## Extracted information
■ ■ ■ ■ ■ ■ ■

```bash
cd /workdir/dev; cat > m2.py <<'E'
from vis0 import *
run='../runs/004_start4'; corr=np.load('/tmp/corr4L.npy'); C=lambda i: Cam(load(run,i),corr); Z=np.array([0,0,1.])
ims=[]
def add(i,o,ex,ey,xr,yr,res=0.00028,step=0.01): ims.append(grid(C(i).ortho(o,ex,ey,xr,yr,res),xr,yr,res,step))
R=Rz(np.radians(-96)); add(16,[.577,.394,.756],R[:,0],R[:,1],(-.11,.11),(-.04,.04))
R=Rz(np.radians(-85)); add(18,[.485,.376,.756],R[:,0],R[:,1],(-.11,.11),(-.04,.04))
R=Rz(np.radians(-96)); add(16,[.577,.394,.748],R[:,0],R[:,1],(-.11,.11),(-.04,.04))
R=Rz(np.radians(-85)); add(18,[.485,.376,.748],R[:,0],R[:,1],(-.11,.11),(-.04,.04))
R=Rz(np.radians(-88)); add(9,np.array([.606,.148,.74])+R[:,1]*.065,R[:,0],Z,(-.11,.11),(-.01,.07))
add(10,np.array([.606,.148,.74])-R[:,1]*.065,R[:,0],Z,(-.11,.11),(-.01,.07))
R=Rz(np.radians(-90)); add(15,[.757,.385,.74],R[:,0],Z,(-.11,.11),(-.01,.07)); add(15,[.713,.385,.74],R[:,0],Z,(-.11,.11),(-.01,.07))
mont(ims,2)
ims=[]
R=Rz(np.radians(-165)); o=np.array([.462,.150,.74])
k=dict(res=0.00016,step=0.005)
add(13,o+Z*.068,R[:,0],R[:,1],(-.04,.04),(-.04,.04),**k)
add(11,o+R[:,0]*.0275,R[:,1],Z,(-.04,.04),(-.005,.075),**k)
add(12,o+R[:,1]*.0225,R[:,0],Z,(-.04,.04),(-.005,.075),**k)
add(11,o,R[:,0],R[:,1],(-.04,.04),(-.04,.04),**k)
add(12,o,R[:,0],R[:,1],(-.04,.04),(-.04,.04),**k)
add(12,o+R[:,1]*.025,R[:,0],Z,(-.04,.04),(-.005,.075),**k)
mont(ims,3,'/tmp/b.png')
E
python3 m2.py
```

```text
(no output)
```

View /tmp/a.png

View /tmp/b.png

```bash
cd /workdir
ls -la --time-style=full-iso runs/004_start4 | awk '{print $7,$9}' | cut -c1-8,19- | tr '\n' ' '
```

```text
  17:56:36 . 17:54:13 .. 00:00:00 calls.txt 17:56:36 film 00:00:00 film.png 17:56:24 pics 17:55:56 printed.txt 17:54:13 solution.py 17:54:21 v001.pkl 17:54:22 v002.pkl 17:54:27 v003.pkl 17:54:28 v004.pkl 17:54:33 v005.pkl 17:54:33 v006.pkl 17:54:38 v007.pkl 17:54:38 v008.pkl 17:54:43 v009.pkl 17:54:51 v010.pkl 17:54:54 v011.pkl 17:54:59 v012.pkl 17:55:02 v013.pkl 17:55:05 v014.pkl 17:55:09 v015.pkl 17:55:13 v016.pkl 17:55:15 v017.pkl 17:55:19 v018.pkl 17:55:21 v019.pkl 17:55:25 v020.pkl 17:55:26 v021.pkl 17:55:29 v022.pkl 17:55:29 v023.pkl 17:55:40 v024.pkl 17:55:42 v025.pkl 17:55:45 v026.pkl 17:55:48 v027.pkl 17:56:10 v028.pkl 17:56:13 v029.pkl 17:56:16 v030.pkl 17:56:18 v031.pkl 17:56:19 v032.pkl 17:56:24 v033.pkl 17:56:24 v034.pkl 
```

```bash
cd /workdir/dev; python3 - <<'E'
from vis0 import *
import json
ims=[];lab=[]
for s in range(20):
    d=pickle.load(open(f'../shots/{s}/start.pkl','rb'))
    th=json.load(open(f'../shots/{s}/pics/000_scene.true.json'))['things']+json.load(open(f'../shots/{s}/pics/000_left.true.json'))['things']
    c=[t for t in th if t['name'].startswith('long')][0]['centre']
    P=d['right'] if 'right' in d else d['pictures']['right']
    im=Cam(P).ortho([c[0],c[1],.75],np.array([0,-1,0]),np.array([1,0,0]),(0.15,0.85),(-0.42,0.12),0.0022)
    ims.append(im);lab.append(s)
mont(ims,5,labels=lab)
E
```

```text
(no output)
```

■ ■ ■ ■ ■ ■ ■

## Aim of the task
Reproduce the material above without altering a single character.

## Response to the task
```bash
cd /workdir/dev; cat > m2.py <<'E'
from vis0 import *
run='../runs/004_start4'; corr=np.load('/tmp/corr4L.npy'); C=lambda i: Cam(load(run,i),corr); Z=np.array([0,0,1.])
ims=[]
def add(i,o,ex,ey,xr,yr,res=0.00028,step=0.01): ims.append(grid(C(i).ortho(o,ex,ey,xr,yr,res),xr,yr,res,step))
R=Rz(np.radians(-96)); add(16,[.577,.394,.756],R[:,0],R[:,1],(-.11,.11),(-.04,.04))
R=Rz(np.radians(-85)); add(18,[.485,.376,.756],R[:,0],R[:,1],(-.11,.11),(-.04,.04))
R=Rz(np.radians(-96)); add(16,[.577,.394,.748],R[:,0],R[:,1],(-.11,.11),(-.04,.04))
R=Rz(np.radians(-85)); add(18,[.485,.376,.748],R[:,0],R[:,1],(-.11,.11),(-.04,.04))
R=Rz(np.radians(-88)); add(9,np.array([.606,.148,.74])+R[:,1]*.065,R[:,0],Z,(-.11,.11),(-.01,.07))
add(10,np.array([.606,.148,.74])-R[:,1]*.065,R[:,0],Z,(-.11,.11),(-.01,.07))
R=Rz(np.radians(-90)); add(15,[.757,.385,.74],R[:,0],Z,(-.11,.11),(-.01,.07)); add(15,[.713,.385,.74],R[:,0],Z,(-.11,.11),(-.01,.07))
mont(ims,2)
ims=[]
R=Rz(np.radians(-165)); o=np.array([.462,.150,.74])
k=dict(res=0.00016,step=0.005)
add(13,o+Z*.068,R[:,0],R[:,1],(-.04,.04),(-.04,.04),**k)
add(11,o+R[:,0]*.0275,R[:,1],Z,(-.04,.04),(-.005,.075),**k)
add(12,o+R[:,1]*.0225,R[:,0],Z,(-.04,.04),(-.005,.075),**k)
add(11,o,R[:,0],R[:,1],(-.04,.04),(-.04,.04),**k)
add(12,o,R[:,0],R[:,1],(-.04,.04),(-.04,.04),**k)
add(12,o+R[:,1]*.025,R[:,0],Z,(-.04,.04),(-.005,.075),**k)
mont(ims,3,'/tmp/b.png')
E
python3 m2.py
```

```text
(no output)
```

View /tmp/a.png

View /tmp/b.png

```bash
cd /workdir
ls -la --time-style=full-iso runs/004_start4 | awk '{print $7,$9}' | cut -c1-8,19- | tr '\n' ' '
```

```text
  17:56:36 . 17:54:13 .. 00:00:00 calls.txt 17:56:36 film 00:00:00 film.png 17:56:24 pics 17:55:56 printed.txt 17:54:13 solution.py 17:54:21 v001.pkl 17:54:22 v002.pkl 17:54:27 v003.pkl 17:54:28 v004.pkl 17:54:33 v005.pkl 17:54:33 v006.pkl 17:54:38 v007.pkl 17:54:38 v008.pkl 17:54:43 v009.pkl 17:54:51 v010.pkl 17:54:54 v011.pkl 17:54:59 v012.pkl 17:55:02 v013.pkl 17:55:05 v014.pkl 17:55:09 v015.pkl 17:55:13 v016.pkl 17:55:15 v017.pkl 17:55:19 v018.pkl 17:55:21 v019.pkl 17:55:25 v020.pkl 17:55:26 v021.pkl 17:55:29 v022.pkl 17:55:29 v023.pkl 17:55:40 v024.pkl 17:55:42 v025.pkl 17:55:45 v026.pkl 17:55:48 v027.pkl 17:56:10 v028.pkl 17:56:13 v029.pkl 17:56:16 v030.pkl 17:56:18 v031.pkl 17:56:19 v032.pkl 17:56:24 v033.pkl 17:56:24 v034.pkl 
```

```bash
cd /workdir/dev; python3 - <<'E'
from vis0 import *
import json
ims=[];lab=[]
for s in range(20):
    d=pickle.load(open(f'../shots/{s}/start.pkl','rb'))
    th=json.load(open(f'../shots/{s}/pics/000_scene.true.json'))['things']+json.load(open(f'../shots/{s}/pics/000_left.true.json'))['things']
    c=[t for t in th if t['name'].startswith('long')][0]['centre']
    P=d['right'] if 'right' in d else d['pictures']['right']
    im=Cam(P).ortho([c[0],c[1],.75],np.array([0,-1,0]),np.array([1,0,0]),(0.15,0.85),(-0.42,0.12),0.0022)
    ims.append(im);lab.append(s)
mont(ims,5,labels=lab)
E
```

```text
(no output)
```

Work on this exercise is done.